Insurance lawyers weigh in on incoming Hong Kong intermediary regime

Agents, brokers, and insurers reminded to review the new regime and ensure compliance by September 23

Insurance lawyers weigh in on incoming Hong Kong intermediary regime

Insurance News

By Gabriel Olano

With Hong Kong’s Insurance Authority poised to take over regulation of insurance agents and brokers from the self-regulatory organisations on September 23, intermediaries and other related parties must take heed of the new regulatory regime.

In anticipation of the change, two insurance law experts, Tow Wu Lim and Jenny W. Y. Yu, partner and counsel, respectively, at international law firm Mayer Brown, have authored a legal update regarding the upcoming change.

According to the piece, under the new insurance intermediary regime anyone carrying out ‘regulated activities’ must be licensed. These regulated activities are broadly defined to include negotiating or arranging a contract of insurance, inviting or inducting a person to enter into a contract of insurance or to make a material decision, and giving regulated advice.

Furthermore, the new regime also contains statutory conduct requirements for insurance intermediaries under sections 90 and 91 of the Insurance Ordinance Cap. 41. The Insurance Authority has issued two codes of conduct for licensed insurance agents and insurance brokers, which lay out the fundamental principles of professional conduct and inform about and explain the statutory requirements, the update said. The fundamental principles intermediaries must abide by include honesty and integrity, exercising care, skill and diligence, disclosure of information, and conflicts of interest.

Such principles are consistent with the concept of fair treatment of customers enunciated by the International Association of Insurance Supervisors, the authors said.

The update also tackled an issue discussed in the consultations for both codes of conduct, which was about ‘referral of businesses’. This refers to when a person refers a prospective client to an insurance agent or an insurance broker. According to Lim and Yu, the Insurance Authority has expressed that referrals are not entirely free from regulatory concerns and if the person making the referral is not licensed, then the person must not carry out any regulated activities.

“The Insurance Authority also expressed concerns about referral fees linked with referrals and that they must not in any way incentivise unlicensed persons to carry on regulated activities,” the update said. “Referrals may be an issue that requires further regulatory consideration.”

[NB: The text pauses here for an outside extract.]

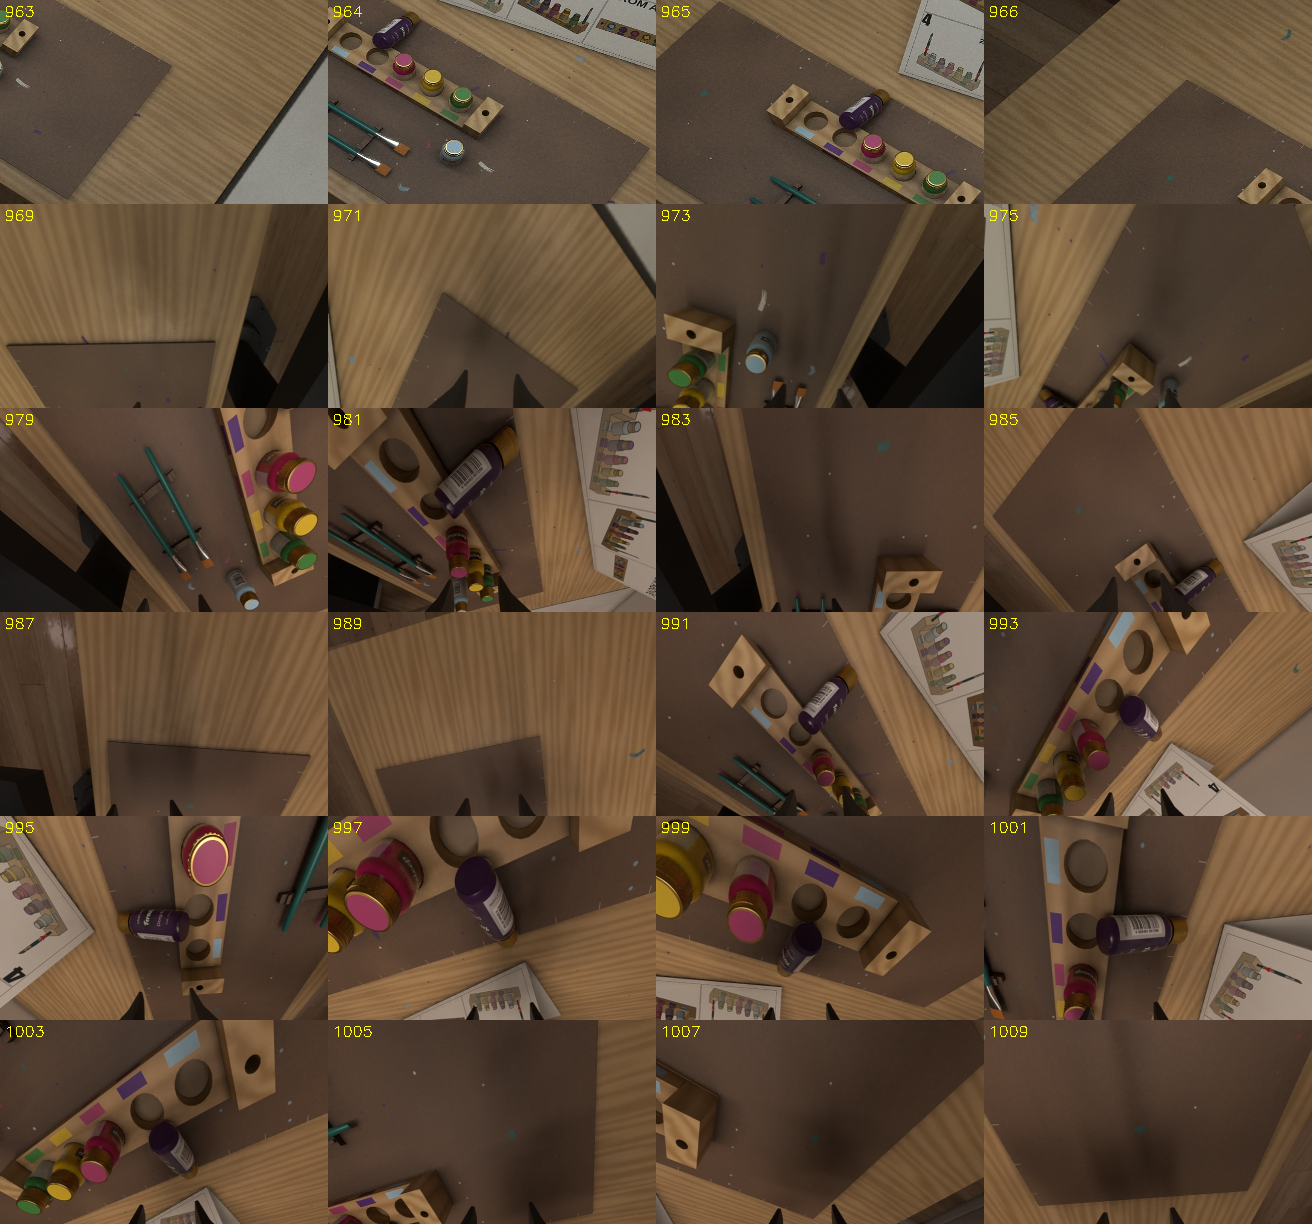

There will be a three-year transition period for existing intermediaries. Any existing insurance intermediaries that are registered with the self-regulatory organisations before September 23, will be deemed licensees throughout the transition period. Meanwhile, those with pending applications will have to file a new application with the Insurance Authority.

“Insurance agents and their appointing insurers and insurance brokers are reminded to review the new regime and the codes of conduct, and ensure that they are compliant when the new regime commences on September 23,” the update said.